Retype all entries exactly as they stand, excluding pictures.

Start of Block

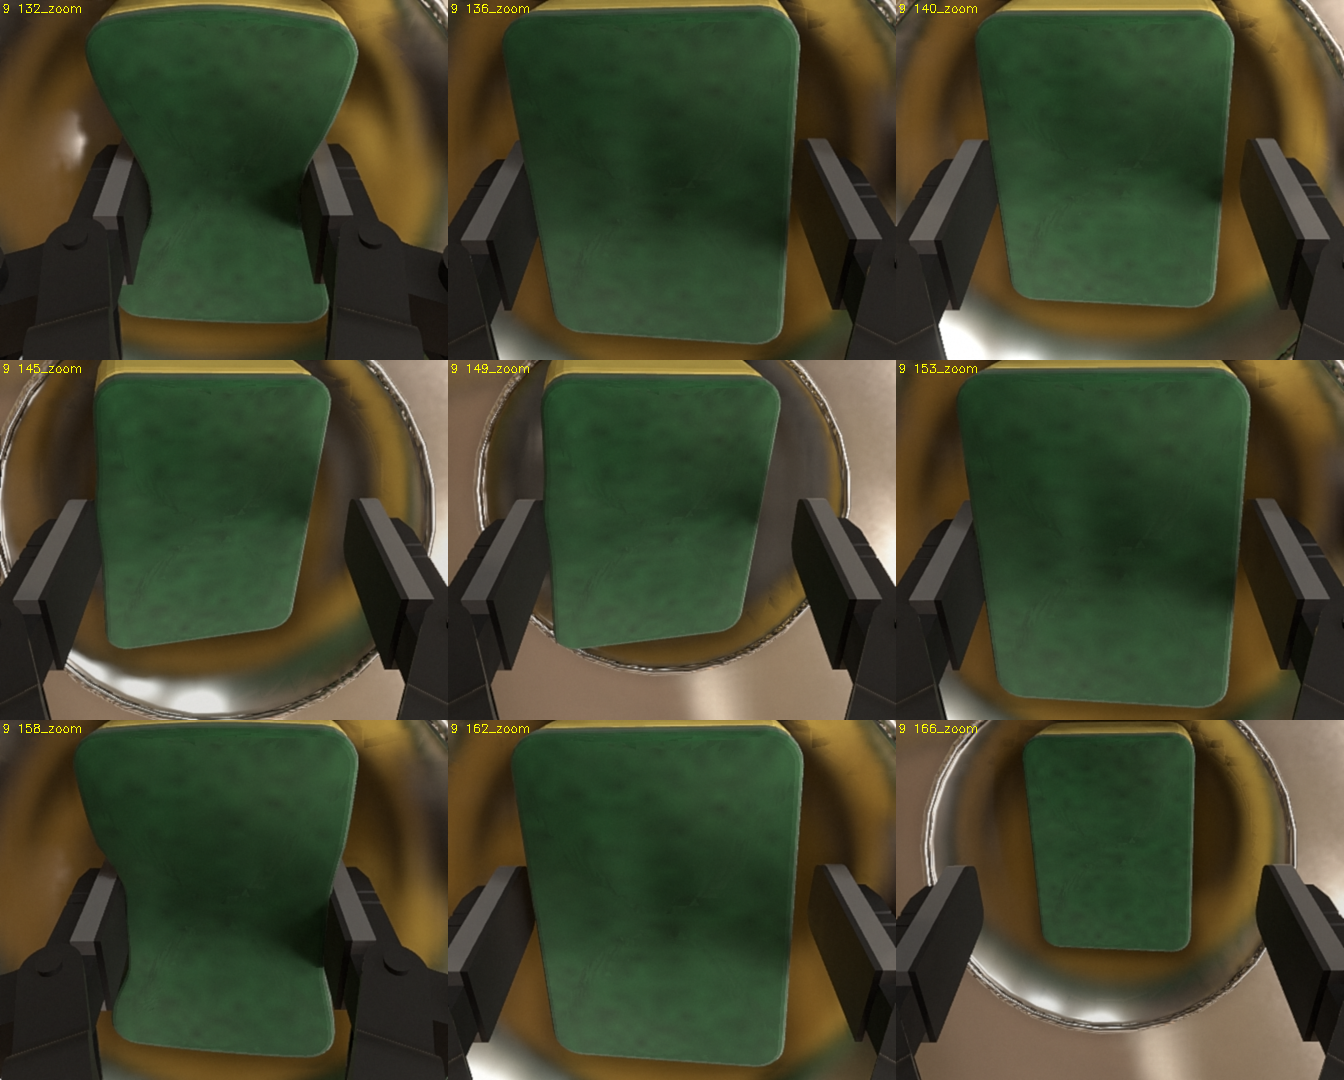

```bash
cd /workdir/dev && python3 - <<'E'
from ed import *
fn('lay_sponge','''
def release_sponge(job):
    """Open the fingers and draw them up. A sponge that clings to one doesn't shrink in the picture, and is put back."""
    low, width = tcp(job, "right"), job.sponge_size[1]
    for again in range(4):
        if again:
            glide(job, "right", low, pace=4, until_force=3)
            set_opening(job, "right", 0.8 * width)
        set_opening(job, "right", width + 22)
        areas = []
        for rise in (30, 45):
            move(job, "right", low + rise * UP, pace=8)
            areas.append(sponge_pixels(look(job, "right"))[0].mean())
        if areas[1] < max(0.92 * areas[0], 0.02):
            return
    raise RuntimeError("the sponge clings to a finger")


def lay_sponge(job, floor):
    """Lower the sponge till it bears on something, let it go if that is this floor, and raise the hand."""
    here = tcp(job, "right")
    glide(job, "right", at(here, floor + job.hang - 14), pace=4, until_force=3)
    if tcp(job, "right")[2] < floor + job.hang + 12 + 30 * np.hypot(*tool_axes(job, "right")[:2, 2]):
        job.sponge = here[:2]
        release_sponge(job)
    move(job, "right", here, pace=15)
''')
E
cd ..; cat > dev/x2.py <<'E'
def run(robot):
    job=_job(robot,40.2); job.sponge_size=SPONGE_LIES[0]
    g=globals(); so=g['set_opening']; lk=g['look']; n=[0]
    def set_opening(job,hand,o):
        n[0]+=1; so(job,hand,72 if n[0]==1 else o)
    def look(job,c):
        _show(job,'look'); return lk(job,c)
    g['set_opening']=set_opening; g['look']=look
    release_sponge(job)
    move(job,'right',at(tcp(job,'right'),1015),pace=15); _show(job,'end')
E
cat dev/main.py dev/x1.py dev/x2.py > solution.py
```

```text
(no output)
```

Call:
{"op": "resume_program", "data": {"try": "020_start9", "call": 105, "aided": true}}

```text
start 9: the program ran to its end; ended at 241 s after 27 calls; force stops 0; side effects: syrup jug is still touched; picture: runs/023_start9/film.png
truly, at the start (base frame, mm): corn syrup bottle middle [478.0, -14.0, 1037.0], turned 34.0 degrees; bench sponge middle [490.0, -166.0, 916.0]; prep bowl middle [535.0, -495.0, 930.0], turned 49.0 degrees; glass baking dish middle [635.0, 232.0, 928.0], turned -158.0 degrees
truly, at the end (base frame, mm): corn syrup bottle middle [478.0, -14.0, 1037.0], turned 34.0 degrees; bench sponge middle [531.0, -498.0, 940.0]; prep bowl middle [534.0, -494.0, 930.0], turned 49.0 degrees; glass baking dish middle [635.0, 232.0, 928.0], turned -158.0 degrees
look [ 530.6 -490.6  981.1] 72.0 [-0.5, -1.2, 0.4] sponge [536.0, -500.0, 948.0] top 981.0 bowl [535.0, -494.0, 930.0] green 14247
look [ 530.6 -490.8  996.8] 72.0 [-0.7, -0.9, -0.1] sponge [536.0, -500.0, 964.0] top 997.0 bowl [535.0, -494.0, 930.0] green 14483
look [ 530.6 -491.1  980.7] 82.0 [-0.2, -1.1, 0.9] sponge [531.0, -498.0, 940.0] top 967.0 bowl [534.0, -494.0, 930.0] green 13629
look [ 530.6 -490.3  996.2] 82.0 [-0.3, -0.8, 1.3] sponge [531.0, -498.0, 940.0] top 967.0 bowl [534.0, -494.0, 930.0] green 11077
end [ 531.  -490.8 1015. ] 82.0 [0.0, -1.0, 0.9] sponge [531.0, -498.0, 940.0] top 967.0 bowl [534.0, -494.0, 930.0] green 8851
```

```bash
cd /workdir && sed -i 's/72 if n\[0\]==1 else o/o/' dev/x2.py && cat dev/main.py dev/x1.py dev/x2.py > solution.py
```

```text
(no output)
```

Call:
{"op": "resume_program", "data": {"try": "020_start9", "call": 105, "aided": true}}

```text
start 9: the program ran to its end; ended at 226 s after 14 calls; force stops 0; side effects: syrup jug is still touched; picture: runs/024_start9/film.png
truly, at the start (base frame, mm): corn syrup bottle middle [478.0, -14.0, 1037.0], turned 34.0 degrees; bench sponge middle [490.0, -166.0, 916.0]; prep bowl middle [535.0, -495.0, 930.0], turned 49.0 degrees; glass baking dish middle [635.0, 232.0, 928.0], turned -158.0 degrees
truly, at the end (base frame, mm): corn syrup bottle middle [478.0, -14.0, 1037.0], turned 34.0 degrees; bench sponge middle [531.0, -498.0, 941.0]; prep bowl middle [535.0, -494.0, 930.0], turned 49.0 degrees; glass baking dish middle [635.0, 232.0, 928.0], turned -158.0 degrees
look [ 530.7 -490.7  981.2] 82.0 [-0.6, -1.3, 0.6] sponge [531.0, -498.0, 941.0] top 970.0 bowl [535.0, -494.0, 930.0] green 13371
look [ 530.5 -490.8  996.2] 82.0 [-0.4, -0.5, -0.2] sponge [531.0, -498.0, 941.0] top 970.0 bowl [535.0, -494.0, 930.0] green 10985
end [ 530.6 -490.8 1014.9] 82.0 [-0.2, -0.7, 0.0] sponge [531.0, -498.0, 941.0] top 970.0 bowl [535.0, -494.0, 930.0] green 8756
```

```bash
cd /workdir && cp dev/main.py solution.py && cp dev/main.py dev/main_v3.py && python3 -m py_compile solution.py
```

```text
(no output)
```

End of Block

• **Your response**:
```bash
cd /workdir/dev && python3 - <<'E'
from ed import *
fn('lay_sponge','''
def release_sponge(job):
    """Open the fingers and draw them up. A sponge that clings to one doesn't shrink in the picture, and is put back."""
    low, width = tcp(job, "right"), job.sponge_size[1]
    for again in range(4):
        if again:
            glide(job, "right", low, pace=4, until_force=3)
            set_opening(job, "right", 0.8 * width)
        set_opening(job, "right", width + 22)
        areas = []
        for rise in (30, 45):
            move(job, "right", low + rise * UP, pace=8)
            areas.append(sponge_pixels(look(job, "right"))[0].mean())
        if areas[1] < max(0.92 * areas[0], 0.02):
            return
    raise RuntimeError("the sponge clings to a finger")


def lay_sponge(job, floor):
    """Lower the sponge till it bears on something, let it go if that is this floor, and raise the hand."""
    here = tcp(job, "right")
    glide(job, "right", at(here, floor + job.hang - 14), pace=4, until_force=3)
    if tcp(job, "right")[2] < floor + job.hang + 12 + 30 * np.hypot(*tool_axes(job, "right")[:2, 2]):
        job.sponge = here[:2]
        release_sponge(job)
    move(job, "right", here, pace=15)
''')
E
cd ..; cat > dev/x2.py <<'E'
def run(robot):
    job=_job(robot,40.2); job.sponge_size=SPONGE_LIES[0]
    g=globals(); so=g['set_opening']; lk=g['look']; n=[0]
    def set_opening(job,hand,o):
        n[0]+=1; so(job,hand,72 if n[0]==1 else o)
    def look(job,c):
        _show(job,'look'); return lk(job,c)
    g['set_opening']=set_opening; g['look']=look
    release_sponge(job)
    move(job,'right',at(tcp(job,'right'),1015),pace=15); _show(job,'end')
E
cat dev/main.py dev/x1.py dev/x2.py > solution.py
```

```text
(no output)
```

Call:
{"op": "resume_program", "data": {"try": "020_start9", "call": 105, "aided": true}}

```text
start 9: the program ran to its end; ended at 241 s after 27 calls; force stops 0; side effects: syrup jug is still touched; picture: runs/023_start9/film.png
truly, at the start (base frame, mm): corn syrup bottle middle [478.0, -14.0, 1037.0], turned 34.0 degrees; bench sponge middle [490.0, -166.0, 916.0]; prep bowl middle [535.0, -495.0, 930.0], turned 49.0 degrees; glass baking dish middle [635.0, 232.0, 928.0], turned -158.0 degrees
truly, at the end (base frame, mm): corn syrup bottle middle [478.0, -14.0, 1037.0], turned 34.0 degrees; bench sponge middle [531.0, -498.0, 940.0]; prep bowl middle [534.0, -494.0, 930.0], turned 49.0 degrees; glass baking dish middle [635.0, 232.0, 928.0], turned -158.0 degrees
look [ 530.6 -490.6  981.1] 72.0 [-0.5, -1.2, 0.4] sponge [536.0, -500.0, 948.0] top 981.0 bowl [535.0, -494.0, 930.0] green 14247
look [ 530.6 -490.8  996.8] 72.0 [-0.7, -0.9, -0.1] sponge [536.0, -500.0, 964.0] top 997.0 bowl [535.0, -494.0, 930.0] green 14483
look [ 530.6 -491.1  980.7] 82.0 [-0.2, -1.1, 0.9] sponge [531.0, -498.0, 940.0] top 967.0 bowl [534.0, -494.0, 930.0] green 13629
look [ 530.6 -490.3  996.2] 82.0 [-0.3, -0.8, 1.3] sponge [531.0, -498.0, 940.0] top 967.0 bowl [534.0, -494.0, 930.0] green 11077
end [ 531.  -490.8 1015. ] 82.0 [0.0, -1.0, 0.9] sponge [531.0, -498.0, 940.0] top 967.0 bowl [534.0, -494.0, 930.0] green 8851
```

```bash
cd /workdir && sed -i 's/72 if n\[0\]==1 else o/o/' dev/x2.py && cat dev/main.py dev/x1.py dev/x2.py > solution.py
```

```text
(no output)
```

Call:
{"op": "resume_program", "data": {"try": "020_start9", "call": 105, "aided": true}}

```text
start 9: the program ran to its end; ended at 226 s after 14 calls; force stops 0; side effects: syrup jug is still touched; picture: runs/024_start9/film.png
truly, at the start (base frame, mm): corn syrup bottle middle [478.0, -14.0, 1037.0], turned 34.0 degrees; bench sponge middle [490.0, -166.0, 916.0]; prep bowl middle [535.0, -495.0, 930.0], turned 49.0 degrees; glass baking dish middle [635.0, 232.0, 928.0], turned -158.0 degrees
truly, at the end (base frame, mm): corn syrup bottle middle [478.0, -14.0, 1037.0], turned 34.0 degrees; bench sponge middle [531.0, -498.0, 941.0]; prep bowl middle [535.0, -494.0, 930.0], turned 49.0 degrees; glass baking dish middle [635.0, 232.0, 928.0], turned -158.0 degrees
look [ 530.7 -490.7  981.2] 82.0 [-0.6, -1.3, 0.6] sponge [531.0, -498.0, 941.0] top 970.0 bowl [535.0, -494.0, 930.0] green 13371
look [ 530.5 -490.8  996.2] 82.0 [-0.4, -0.5, -0.2] sponge [531.0, -498.0, 941.0] top 970.0 bowl [535.0, -494.0, 930.0] green 10985
end [ 530.6 -490.8 1014.9] 82.0 [-0.2, -0.7, 0.0] sponge [531.0, -498.0, 941.0] top 970.0 bowl [535.0, -494.0, 930.0] green 8756
```

```bash
cd /workdir && cp dev/main.py solution.py && cp dev/main.py dev/main_v3.py && python3 -m py_compile solution.py
```

```text
(no output)
```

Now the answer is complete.